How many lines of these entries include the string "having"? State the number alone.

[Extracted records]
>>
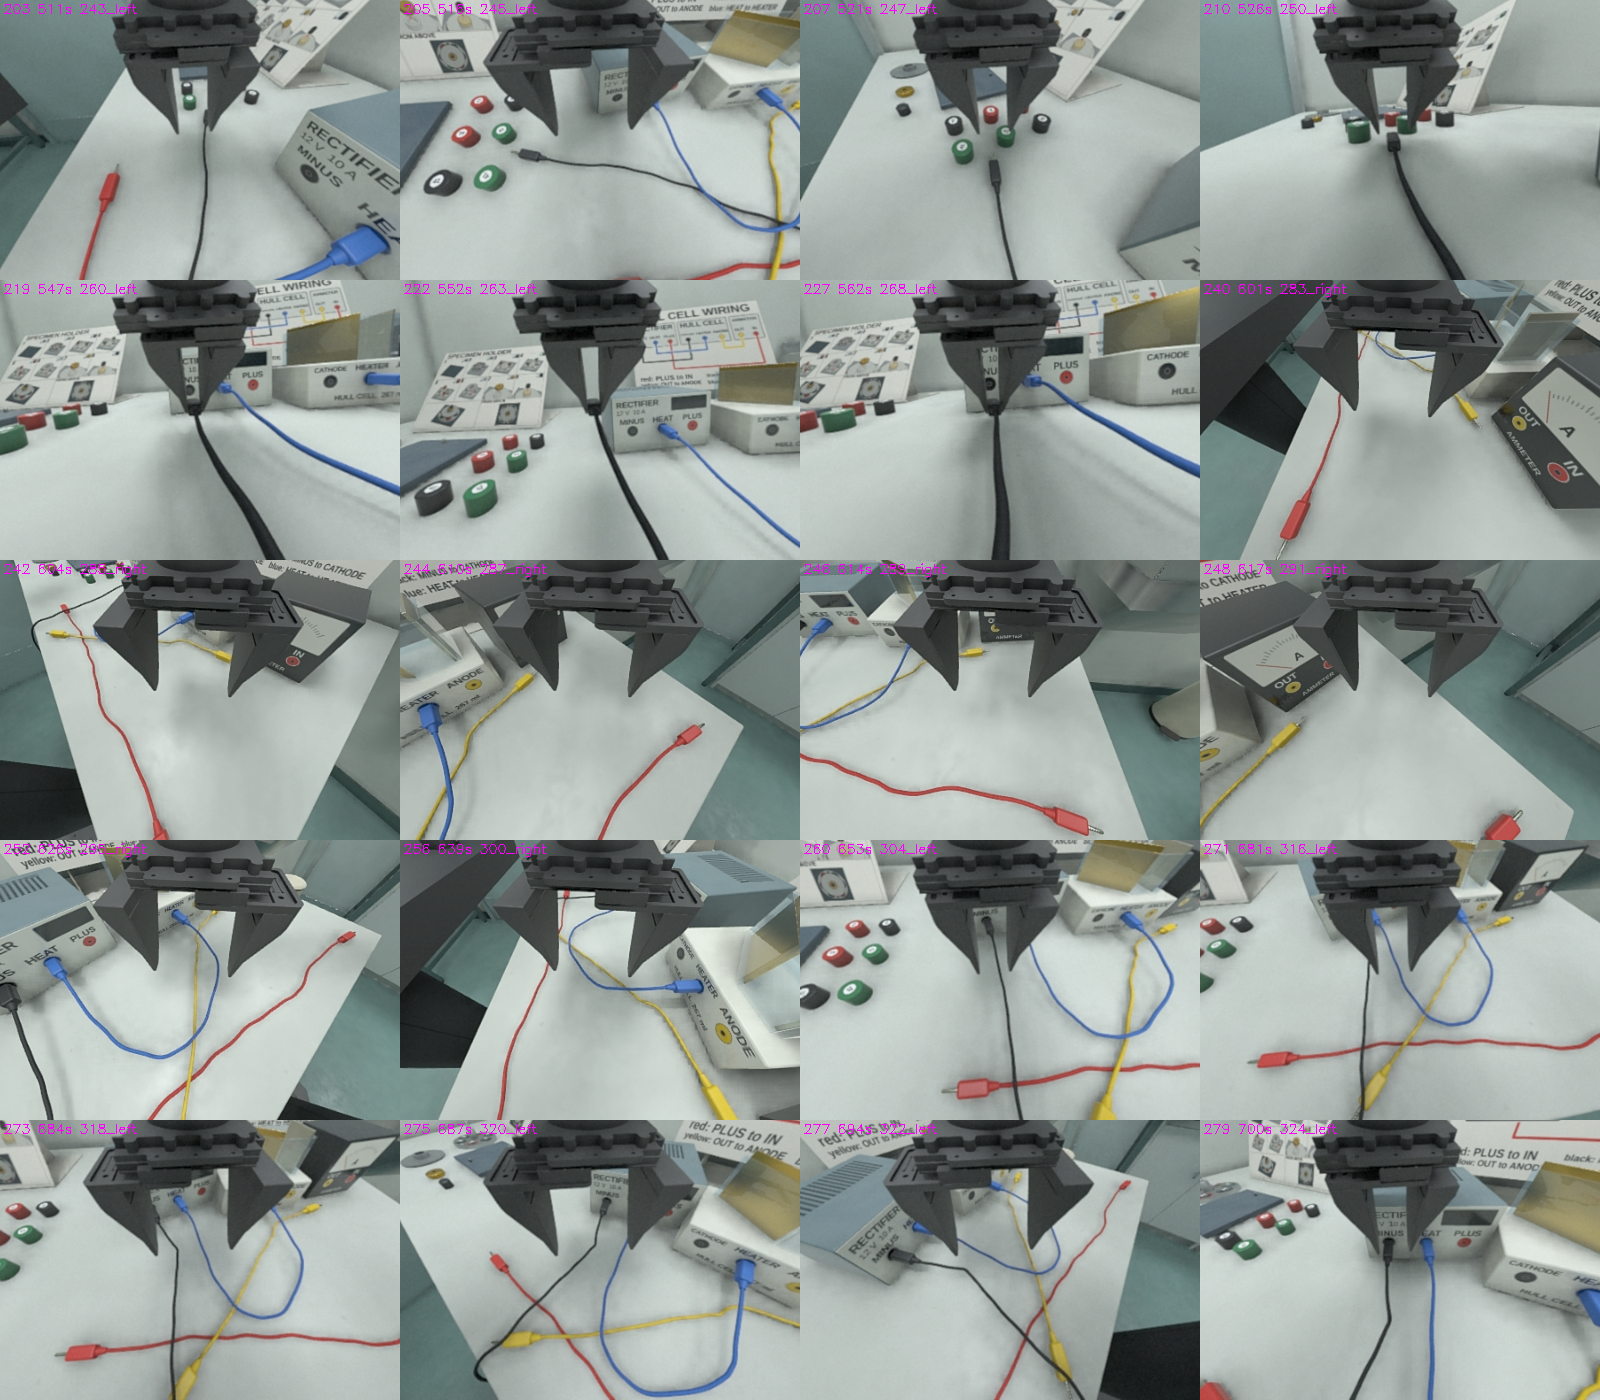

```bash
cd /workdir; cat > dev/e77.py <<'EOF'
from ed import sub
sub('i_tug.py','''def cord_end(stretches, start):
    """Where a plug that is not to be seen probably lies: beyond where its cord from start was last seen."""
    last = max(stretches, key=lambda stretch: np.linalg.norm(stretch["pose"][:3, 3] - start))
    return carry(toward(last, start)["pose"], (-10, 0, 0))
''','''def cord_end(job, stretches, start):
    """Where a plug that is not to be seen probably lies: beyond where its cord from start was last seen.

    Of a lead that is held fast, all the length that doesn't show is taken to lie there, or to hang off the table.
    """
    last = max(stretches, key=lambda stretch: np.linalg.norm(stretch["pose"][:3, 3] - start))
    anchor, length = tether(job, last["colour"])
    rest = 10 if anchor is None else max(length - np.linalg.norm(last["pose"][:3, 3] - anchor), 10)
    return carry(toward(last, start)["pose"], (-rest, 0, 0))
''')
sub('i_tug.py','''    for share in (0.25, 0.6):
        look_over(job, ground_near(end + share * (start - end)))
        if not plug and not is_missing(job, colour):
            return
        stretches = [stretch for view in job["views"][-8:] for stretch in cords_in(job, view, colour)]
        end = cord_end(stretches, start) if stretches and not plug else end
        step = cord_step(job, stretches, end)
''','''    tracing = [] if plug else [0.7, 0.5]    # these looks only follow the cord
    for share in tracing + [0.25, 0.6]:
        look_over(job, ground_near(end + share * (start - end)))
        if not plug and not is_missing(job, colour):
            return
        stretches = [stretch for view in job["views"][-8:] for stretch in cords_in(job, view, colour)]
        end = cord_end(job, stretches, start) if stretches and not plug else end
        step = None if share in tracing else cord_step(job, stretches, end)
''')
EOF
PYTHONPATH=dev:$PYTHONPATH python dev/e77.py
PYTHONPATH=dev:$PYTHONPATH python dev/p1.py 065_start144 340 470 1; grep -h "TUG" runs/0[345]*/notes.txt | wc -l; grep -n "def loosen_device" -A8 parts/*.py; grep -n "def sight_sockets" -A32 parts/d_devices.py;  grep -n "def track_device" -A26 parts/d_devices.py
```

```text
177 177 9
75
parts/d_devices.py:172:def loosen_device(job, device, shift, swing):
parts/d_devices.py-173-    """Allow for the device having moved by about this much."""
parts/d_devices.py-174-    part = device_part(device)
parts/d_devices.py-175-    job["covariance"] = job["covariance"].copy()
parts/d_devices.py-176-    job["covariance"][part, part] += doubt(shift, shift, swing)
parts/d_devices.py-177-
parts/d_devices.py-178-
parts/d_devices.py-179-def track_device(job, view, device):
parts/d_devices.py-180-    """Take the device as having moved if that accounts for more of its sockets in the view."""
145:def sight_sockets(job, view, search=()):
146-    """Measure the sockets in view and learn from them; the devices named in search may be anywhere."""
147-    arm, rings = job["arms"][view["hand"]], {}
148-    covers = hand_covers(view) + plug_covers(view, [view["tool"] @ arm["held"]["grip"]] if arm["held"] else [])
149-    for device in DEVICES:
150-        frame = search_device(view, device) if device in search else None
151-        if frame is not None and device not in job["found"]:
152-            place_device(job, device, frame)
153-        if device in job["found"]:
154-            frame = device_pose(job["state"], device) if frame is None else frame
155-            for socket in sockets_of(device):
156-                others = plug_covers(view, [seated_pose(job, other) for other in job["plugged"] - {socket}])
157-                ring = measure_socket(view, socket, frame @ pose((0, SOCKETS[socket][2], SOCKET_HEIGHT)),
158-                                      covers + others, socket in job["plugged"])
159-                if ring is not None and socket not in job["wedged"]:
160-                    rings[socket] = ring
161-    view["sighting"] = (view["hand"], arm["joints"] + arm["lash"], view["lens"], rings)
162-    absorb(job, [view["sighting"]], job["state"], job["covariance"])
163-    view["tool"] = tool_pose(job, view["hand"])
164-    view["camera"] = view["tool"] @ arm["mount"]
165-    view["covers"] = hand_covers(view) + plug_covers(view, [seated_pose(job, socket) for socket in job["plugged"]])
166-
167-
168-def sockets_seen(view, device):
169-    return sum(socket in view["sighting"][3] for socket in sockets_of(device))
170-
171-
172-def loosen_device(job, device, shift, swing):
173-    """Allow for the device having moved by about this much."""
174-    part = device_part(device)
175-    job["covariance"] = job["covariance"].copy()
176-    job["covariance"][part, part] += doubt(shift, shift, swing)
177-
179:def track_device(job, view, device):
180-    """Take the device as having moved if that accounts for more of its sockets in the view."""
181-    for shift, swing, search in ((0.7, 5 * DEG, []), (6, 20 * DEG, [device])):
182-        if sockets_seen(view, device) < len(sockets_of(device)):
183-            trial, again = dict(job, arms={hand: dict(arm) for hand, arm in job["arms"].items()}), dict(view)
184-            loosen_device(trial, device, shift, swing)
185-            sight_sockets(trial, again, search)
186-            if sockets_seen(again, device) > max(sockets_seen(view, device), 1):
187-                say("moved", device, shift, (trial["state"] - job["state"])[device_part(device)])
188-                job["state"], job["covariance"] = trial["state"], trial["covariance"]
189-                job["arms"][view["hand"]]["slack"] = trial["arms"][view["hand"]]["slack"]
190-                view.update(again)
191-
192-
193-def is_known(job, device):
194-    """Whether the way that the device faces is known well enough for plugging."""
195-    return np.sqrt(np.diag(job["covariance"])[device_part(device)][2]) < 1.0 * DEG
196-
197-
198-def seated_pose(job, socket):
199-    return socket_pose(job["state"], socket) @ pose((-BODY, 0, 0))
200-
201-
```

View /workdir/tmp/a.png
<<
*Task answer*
4